To date, EU and NATO officials have largely ignored these disagreements and called for patience in trying to defeat Russia. What is rarely taken into account is that these policies have never been tested in elections. Many grumble that they have been imposed by well-paid "Brussels bureaucrats," unaccountable to any popular voter, creating a "false solidarity" that is likely to collapse under increased economic pressure. The test will come when Italy votes for a new parliament in September, an election triggered by the collapse of the previous government because of the split in Ukrainian financing. Polls predict a victory for a right-wing coalition whose leaders have a long history of "Putinophilia."

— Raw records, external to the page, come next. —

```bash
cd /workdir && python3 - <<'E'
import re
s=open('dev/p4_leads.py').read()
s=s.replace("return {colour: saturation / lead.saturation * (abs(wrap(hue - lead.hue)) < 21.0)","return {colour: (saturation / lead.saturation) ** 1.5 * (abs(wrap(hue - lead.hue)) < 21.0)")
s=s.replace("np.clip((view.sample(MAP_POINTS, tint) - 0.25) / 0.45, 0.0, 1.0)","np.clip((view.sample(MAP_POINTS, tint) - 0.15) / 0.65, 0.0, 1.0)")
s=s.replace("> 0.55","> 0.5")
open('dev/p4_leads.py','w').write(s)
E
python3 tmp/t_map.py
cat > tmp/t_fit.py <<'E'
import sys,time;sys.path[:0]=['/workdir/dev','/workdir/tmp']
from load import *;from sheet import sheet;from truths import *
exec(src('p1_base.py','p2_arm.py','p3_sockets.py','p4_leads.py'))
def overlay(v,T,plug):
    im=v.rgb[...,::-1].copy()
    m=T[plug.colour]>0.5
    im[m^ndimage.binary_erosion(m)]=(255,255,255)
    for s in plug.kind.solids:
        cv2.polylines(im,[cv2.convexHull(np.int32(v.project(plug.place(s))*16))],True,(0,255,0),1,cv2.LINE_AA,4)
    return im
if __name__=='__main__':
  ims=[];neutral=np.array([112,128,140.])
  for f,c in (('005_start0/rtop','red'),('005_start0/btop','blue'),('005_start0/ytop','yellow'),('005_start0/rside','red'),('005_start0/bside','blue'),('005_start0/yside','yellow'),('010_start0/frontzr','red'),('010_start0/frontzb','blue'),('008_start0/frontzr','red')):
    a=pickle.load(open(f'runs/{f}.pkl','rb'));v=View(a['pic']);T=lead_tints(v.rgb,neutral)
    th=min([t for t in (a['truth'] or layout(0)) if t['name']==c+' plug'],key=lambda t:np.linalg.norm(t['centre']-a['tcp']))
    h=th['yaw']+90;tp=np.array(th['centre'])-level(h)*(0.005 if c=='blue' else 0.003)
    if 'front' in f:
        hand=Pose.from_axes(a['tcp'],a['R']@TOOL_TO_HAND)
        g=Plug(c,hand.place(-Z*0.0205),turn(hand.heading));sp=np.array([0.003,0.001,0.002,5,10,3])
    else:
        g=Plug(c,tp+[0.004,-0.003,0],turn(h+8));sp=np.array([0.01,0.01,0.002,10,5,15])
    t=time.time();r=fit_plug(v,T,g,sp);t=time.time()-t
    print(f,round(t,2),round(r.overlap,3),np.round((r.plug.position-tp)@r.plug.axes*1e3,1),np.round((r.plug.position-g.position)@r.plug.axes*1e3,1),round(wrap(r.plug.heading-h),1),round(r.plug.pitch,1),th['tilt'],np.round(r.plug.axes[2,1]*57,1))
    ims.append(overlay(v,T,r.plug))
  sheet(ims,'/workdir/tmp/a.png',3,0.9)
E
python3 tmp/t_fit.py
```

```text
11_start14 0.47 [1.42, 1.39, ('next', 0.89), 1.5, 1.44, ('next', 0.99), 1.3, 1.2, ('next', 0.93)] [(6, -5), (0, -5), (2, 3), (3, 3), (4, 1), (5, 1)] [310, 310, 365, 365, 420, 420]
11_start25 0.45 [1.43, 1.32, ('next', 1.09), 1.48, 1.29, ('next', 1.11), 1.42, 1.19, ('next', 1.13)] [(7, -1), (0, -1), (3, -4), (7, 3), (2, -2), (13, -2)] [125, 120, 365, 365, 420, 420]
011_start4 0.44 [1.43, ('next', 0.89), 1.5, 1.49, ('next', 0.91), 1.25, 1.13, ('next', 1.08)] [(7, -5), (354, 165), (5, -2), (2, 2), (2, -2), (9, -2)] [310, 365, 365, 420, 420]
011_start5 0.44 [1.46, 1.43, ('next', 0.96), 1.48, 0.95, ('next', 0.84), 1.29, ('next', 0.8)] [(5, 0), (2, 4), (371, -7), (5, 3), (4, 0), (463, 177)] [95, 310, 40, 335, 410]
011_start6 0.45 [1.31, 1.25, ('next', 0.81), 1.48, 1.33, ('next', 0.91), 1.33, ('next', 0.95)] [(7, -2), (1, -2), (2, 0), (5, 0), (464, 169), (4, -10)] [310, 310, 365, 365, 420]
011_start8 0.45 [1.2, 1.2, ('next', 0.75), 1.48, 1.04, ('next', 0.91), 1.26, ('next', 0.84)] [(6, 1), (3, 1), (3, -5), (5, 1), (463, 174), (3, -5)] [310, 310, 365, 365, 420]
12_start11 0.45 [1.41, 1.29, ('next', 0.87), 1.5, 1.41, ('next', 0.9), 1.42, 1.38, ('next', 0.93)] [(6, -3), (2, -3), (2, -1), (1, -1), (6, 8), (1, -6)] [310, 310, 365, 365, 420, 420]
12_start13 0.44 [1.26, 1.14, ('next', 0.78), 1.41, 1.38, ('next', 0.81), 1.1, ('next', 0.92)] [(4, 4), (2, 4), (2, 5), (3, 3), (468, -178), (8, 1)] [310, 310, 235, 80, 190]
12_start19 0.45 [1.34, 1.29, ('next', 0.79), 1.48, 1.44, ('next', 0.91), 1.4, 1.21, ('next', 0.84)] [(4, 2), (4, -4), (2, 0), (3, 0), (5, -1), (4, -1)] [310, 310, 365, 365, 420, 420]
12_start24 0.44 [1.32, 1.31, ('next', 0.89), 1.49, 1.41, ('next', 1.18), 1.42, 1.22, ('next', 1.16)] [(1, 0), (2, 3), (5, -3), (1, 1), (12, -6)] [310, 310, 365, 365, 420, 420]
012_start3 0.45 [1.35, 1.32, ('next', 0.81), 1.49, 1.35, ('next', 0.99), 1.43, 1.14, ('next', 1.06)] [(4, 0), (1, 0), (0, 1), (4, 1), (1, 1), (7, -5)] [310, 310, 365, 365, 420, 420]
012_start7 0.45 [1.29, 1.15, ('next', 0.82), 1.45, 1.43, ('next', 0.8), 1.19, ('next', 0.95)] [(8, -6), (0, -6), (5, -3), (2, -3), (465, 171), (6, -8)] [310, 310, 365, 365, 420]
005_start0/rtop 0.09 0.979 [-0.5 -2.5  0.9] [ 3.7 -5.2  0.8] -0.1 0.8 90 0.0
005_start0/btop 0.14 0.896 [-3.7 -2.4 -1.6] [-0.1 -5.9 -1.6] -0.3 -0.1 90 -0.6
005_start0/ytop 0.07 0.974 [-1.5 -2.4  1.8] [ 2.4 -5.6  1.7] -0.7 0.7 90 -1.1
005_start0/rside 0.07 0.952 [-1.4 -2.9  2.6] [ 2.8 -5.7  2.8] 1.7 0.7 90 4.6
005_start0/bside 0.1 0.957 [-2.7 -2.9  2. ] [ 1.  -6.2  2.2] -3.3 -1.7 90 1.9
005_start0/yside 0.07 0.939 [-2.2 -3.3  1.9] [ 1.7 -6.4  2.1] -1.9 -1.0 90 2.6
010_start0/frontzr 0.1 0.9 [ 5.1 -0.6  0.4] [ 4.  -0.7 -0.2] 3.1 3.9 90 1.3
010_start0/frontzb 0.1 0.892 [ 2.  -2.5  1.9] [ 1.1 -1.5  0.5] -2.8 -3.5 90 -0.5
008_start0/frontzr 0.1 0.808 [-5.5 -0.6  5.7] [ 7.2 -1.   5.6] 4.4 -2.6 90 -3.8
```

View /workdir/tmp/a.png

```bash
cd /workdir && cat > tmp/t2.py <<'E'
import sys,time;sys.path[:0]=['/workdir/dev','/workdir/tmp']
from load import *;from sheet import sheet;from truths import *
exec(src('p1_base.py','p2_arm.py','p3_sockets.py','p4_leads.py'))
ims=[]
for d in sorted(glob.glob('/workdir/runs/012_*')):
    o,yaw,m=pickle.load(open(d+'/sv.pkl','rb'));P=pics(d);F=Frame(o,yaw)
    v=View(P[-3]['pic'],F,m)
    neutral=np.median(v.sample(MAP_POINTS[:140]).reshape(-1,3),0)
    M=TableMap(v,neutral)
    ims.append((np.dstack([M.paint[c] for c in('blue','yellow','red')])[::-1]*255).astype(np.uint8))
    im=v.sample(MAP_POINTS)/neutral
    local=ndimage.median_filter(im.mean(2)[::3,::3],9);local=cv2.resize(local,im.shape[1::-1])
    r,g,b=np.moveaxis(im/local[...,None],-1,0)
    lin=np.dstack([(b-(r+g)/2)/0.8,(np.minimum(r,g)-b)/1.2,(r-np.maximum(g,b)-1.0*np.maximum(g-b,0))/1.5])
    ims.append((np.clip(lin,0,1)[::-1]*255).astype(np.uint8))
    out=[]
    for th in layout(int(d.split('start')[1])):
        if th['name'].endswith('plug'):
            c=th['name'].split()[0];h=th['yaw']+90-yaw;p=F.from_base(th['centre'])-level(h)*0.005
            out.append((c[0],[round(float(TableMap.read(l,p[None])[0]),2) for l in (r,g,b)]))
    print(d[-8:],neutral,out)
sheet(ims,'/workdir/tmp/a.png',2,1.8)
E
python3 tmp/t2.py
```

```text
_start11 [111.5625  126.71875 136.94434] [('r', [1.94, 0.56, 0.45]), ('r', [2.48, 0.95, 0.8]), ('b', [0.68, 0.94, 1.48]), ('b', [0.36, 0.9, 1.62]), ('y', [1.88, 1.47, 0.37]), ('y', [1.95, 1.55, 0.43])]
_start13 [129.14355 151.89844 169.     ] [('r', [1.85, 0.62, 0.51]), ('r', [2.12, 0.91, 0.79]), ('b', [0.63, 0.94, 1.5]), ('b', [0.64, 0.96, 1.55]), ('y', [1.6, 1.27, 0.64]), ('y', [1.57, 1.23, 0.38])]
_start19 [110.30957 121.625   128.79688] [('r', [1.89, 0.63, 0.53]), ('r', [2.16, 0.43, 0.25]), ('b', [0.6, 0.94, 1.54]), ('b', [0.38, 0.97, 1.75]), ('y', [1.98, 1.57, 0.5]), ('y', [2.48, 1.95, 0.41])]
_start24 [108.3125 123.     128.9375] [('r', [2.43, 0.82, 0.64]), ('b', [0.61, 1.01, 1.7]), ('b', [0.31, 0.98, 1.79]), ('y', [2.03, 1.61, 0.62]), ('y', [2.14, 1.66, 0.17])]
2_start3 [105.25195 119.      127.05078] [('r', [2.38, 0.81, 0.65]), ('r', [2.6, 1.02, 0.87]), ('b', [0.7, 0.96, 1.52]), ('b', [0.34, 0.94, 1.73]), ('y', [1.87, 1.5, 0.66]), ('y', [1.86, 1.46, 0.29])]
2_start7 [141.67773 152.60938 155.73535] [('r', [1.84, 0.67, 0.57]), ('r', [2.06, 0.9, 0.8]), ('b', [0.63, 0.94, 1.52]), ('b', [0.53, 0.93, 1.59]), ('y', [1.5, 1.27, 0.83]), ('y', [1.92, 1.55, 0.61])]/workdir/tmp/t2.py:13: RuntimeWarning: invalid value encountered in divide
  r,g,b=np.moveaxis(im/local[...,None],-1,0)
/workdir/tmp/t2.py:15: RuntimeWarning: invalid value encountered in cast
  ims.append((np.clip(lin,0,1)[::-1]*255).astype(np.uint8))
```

It is easy to deride Silvio Berlusconi or Matteo Salvini as "Putin's puppets," but this detracts from the economic hardship that brings them to power. It is vital to examine the impact of sanctions on Russia, but it is insufficient as a basis for calling for "more pressure on Putin" in the absence of a similar examination of the spillover effects of sanctions on Europe. It is true that Russia's efforts to replace European buyers of its oil with Asian buyers are hampered by a lack of pipelines and port facilities, but this is also misleading as a reason for optimism without a similar recognition of Europe's lack of tankers and terminals needed to replace Russian gas with other sources. Who can build the infrastructure faster - the democratic West and its profit-driven private companies, or the authoritarian Russia and China through state projects?

Perhaps Russia's resilience is illusory - Putin's power is less reliable and his army is weaker than it appears - so if Europe can simply survive a harsh winter, it will be rewarded with a Ukrainian triumph. But it is just as likely that even if the battlefield fails, Russia will retain much of the Ukrainian territory, while forcing Europe out through months of high inflation with acute shortages of energy and goods. Angry workers have already gone on strike from Britain and Norway to Germany and Spain, and the growing difficulties could lead to a wave of social unrest greater than even that caused by the Covid-19 work stoppage. Tensions exacerbated by immigrants, a surge of nationalism, and struggles over burden sharing could undermine some European governments and spoil relations between them, weakening transatlantic ties and weakening support for Ukraine.

This may be the worst-case scenario, but it is not as unlikely as it seemed just a few weeks ago. While we focus on Russia's weaknesses, it is vital to assess the West's own vulnerabilities and threats to both the political and economic health of the EU. As awareness grows that the war will only end through negotiation, active politics can maximize the West's influence before months of turmoil undermine it. More and more weapons could lead to a Ukrainian victory or cause more destruction, which places a devastating burden not only on Ukraine but also on the fragile European Union.